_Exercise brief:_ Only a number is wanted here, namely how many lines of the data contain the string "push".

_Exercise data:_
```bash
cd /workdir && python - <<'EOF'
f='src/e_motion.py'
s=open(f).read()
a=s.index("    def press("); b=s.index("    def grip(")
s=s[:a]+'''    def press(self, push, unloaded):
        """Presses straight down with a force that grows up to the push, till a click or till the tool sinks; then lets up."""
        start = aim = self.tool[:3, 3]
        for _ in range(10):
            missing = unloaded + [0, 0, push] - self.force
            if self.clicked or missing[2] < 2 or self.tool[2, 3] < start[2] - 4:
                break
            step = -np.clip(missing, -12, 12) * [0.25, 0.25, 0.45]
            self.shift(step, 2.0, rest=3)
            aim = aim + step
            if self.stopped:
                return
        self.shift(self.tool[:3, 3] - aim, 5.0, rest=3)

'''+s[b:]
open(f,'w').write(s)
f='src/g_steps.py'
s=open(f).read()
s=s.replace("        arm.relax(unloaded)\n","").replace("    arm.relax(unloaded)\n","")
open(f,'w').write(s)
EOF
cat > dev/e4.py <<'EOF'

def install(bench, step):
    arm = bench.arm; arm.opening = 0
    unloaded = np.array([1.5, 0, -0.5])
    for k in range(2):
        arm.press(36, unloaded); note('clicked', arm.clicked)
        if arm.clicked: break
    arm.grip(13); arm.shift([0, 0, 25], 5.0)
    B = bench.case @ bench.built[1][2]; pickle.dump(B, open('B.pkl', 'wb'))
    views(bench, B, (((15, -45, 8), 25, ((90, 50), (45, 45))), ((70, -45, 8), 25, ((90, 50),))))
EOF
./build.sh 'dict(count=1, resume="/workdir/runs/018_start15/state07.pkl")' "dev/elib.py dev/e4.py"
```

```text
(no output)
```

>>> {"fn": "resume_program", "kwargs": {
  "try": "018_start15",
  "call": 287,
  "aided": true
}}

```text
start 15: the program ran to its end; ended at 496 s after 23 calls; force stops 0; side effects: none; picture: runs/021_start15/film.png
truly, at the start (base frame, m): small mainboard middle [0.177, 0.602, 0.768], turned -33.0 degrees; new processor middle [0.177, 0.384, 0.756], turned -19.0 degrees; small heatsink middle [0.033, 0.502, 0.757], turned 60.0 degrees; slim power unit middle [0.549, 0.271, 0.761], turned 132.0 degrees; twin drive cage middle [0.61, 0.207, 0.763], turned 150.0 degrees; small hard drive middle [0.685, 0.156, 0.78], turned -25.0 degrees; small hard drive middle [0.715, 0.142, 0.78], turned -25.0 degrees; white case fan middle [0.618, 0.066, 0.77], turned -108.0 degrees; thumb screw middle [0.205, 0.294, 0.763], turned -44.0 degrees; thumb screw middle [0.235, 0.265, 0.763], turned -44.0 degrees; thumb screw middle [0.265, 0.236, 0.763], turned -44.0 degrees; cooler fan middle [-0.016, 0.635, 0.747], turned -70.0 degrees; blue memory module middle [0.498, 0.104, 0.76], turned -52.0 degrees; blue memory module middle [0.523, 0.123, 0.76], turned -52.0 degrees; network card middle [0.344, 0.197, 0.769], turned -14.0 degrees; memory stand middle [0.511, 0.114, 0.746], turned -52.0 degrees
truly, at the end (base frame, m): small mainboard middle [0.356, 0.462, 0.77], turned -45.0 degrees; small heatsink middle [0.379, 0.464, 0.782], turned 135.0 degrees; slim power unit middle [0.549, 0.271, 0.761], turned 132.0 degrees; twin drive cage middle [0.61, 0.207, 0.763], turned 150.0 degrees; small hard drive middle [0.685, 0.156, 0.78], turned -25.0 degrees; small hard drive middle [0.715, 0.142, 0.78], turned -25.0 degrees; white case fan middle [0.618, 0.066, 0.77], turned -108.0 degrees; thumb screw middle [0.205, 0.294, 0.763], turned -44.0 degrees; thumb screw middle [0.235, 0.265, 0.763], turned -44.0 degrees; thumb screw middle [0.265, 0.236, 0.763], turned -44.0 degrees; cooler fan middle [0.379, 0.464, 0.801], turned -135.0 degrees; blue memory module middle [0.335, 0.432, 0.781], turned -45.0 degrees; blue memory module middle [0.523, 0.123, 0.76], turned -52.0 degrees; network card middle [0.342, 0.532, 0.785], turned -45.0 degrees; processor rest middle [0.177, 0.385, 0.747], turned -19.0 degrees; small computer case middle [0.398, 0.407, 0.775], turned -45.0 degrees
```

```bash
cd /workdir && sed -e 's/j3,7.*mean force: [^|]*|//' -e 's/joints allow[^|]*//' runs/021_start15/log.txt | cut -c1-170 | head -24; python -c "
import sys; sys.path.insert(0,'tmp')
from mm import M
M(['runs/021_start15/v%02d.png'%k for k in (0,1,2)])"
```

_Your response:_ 3